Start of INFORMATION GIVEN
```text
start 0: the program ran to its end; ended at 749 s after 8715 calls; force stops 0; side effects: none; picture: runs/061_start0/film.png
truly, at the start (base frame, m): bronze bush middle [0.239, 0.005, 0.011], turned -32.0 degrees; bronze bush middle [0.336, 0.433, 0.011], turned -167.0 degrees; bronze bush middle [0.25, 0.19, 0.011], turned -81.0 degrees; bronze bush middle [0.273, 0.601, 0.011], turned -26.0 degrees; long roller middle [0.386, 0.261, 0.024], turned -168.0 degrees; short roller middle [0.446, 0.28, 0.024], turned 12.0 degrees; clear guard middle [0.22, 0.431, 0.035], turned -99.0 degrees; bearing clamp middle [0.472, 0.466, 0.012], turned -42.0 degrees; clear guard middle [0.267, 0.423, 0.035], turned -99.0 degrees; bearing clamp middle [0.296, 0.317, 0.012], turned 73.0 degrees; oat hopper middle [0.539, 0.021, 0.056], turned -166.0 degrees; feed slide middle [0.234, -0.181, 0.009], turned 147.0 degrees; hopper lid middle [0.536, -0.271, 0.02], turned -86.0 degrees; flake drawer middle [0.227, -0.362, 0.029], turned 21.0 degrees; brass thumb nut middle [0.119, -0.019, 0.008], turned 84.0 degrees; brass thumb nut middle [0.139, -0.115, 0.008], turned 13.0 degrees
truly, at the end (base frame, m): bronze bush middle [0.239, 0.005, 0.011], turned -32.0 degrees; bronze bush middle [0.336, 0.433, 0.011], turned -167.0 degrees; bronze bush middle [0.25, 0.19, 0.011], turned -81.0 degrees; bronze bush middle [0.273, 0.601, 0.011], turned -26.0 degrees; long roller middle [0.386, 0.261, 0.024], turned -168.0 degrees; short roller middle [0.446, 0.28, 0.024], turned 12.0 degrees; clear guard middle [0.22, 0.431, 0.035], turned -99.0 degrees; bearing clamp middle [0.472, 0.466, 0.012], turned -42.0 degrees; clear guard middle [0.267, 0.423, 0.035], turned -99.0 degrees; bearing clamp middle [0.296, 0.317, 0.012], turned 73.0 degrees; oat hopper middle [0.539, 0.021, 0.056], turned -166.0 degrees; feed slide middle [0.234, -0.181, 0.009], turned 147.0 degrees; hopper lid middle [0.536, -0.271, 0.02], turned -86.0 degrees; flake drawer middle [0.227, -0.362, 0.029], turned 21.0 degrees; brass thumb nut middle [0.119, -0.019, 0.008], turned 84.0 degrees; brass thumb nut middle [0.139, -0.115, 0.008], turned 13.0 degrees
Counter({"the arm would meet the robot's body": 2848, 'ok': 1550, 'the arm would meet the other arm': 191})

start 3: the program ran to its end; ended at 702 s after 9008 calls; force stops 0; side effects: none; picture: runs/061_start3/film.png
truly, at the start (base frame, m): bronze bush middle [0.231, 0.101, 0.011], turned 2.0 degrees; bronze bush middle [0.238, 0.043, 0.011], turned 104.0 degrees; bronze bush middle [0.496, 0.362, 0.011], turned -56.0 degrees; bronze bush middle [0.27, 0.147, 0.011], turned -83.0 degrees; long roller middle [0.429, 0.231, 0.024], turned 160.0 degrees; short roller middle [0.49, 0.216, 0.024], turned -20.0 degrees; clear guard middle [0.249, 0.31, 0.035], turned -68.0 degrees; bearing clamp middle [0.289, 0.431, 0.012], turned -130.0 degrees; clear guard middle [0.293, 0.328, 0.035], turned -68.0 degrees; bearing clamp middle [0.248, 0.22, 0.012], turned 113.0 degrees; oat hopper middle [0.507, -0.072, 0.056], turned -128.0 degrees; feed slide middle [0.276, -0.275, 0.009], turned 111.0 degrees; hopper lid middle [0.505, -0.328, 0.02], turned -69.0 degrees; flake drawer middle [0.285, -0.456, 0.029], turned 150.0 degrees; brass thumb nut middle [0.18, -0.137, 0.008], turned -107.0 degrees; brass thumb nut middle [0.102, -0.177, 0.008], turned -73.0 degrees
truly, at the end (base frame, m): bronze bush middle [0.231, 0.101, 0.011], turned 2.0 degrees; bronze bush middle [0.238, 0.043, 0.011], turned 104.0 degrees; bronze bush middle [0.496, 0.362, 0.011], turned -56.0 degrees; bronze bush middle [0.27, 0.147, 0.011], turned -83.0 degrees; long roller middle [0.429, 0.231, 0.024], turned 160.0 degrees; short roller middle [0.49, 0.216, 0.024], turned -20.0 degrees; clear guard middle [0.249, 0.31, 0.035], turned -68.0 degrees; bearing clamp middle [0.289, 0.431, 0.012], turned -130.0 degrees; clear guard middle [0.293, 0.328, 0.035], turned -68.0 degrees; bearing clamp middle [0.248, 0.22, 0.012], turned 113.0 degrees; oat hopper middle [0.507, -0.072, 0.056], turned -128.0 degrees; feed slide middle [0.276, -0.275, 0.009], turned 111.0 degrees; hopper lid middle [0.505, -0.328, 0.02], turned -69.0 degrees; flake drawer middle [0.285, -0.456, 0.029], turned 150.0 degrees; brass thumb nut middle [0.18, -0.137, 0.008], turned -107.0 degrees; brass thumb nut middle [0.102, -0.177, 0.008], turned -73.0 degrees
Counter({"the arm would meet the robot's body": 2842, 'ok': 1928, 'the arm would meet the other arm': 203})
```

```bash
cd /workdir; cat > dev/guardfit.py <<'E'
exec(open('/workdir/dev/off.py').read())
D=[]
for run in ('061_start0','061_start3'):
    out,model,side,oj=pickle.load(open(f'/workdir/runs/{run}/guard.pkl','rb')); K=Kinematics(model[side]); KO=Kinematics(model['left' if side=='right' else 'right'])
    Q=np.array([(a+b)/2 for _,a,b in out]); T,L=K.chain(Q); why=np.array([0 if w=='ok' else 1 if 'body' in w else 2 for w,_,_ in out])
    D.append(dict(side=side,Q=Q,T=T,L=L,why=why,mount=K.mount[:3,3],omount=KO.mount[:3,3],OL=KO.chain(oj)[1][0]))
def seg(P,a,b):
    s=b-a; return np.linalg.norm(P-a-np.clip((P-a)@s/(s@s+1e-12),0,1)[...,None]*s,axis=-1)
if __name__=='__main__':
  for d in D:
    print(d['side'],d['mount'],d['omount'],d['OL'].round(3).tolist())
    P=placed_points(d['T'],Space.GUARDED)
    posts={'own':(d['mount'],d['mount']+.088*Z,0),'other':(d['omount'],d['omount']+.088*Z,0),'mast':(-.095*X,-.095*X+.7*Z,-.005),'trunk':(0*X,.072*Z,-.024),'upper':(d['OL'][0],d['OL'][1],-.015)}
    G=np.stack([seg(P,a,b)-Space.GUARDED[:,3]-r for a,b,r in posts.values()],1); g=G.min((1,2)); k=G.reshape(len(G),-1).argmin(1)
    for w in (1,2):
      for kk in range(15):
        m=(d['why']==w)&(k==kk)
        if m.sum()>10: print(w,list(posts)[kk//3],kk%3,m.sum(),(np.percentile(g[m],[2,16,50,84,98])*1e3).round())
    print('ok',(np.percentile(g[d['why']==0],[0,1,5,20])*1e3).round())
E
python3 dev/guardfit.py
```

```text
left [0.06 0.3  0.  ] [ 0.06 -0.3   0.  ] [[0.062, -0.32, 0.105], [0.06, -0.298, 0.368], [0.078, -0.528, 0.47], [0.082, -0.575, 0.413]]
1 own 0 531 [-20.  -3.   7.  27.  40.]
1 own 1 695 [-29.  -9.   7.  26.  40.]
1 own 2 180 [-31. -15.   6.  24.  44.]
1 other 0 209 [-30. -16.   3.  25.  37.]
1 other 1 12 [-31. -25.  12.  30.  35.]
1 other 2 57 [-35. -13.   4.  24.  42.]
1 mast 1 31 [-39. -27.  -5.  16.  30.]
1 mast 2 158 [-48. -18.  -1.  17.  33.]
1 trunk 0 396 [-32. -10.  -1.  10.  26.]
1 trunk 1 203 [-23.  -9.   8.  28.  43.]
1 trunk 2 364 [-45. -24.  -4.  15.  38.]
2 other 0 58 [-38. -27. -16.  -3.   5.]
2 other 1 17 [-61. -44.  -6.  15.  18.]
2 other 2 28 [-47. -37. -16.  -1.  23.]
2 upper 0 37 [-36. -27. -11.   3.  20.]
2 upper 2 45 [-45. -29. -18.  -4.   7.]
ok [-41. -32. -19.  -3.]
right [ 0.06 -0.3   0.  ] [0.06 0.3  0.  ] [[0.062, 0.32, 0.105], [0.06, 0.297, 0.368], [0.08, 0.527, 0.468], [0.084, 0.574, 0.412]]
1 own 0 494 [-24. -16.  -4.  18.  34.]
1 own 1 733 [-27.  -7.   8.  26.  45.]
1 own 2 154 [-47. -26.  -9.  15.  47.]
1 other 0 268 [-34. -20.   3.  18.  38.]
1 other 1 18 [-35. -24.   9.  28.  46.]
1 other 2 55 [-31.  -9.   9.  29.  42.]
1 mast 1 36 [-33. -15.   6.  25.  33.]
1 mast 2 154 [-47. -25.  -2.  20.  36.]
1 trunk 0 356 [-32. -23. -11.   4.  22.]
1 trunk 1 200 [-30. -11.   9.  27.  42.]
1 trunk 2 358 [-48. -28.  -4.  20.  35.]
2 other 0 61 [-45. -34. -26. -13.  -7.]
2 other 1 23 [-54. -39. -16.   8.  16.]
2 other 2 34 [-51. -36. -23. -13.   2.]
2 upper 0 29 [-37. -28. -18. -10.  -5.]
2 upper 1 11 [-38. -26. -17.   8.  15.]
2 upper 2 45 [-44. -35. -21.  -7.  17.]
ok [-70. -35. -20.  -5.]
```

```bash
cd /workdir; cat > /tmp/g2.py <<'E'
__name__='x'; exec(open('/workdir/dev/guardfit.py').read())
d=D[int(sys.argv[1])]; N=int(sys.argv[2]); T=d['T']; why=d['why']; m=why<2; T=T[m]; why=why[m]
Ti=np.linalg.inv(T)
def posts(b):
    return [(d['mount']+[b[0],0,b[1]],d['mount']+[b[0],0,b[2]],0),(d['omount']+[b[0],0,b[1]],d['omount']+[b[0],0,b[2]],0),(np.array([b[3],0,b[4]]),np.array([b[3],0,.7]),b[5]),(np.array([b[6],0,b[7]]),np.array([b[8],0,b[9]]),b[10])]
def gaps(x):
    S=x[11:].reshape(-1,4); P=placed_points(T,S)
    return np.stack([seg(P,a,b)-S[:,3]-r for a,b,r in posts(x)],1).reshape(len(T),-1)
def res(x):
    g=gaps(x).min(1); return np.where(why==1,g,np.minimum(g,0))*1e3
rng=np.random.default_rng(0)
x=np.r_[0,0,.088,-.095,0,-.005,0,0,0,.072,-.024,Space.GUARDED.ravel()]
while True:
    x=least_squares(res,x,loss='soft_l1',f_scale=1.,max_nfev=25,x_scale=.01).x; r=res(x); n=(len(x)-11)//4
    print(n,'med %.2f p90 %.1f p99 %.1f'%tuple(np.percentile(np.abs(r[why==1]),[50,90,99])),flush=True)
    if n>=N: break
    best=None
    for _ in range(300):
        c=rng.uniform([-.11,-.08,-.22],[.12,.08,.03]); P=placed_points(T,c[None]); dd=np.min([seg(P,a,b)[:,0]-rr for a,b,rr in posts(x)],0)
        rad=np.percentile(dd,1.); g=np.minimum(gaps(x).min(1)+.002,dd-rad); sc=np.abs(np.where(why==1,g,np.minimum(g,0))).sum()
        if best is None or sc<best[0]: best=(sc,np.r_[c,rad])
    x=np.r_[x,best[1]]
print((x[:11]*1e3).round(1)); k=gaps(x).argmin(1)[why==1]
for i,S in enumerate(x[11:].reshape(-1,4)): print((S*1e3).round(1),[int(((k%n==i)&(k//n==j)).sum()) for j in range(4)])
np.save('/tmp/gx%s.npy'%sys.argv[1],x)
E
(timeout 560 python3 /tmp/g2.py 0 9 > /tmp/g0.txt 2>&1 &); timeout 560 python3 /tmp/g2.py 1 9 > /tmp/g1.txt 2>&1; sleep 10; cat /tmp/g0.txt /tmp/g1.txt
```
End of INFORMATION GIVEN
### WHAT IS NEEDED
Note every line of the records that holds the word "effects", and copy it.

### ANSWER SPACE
start 0: the program ran to its end; ended at 749 s after 8715 calls; force stops 0; side effects: none; picture: runs/061_start0/film.png
start 3: the program ran to its end; ended at 702 s after 9008 calls; force stops 0; side effects: none; picture: runs/061_start3/film.png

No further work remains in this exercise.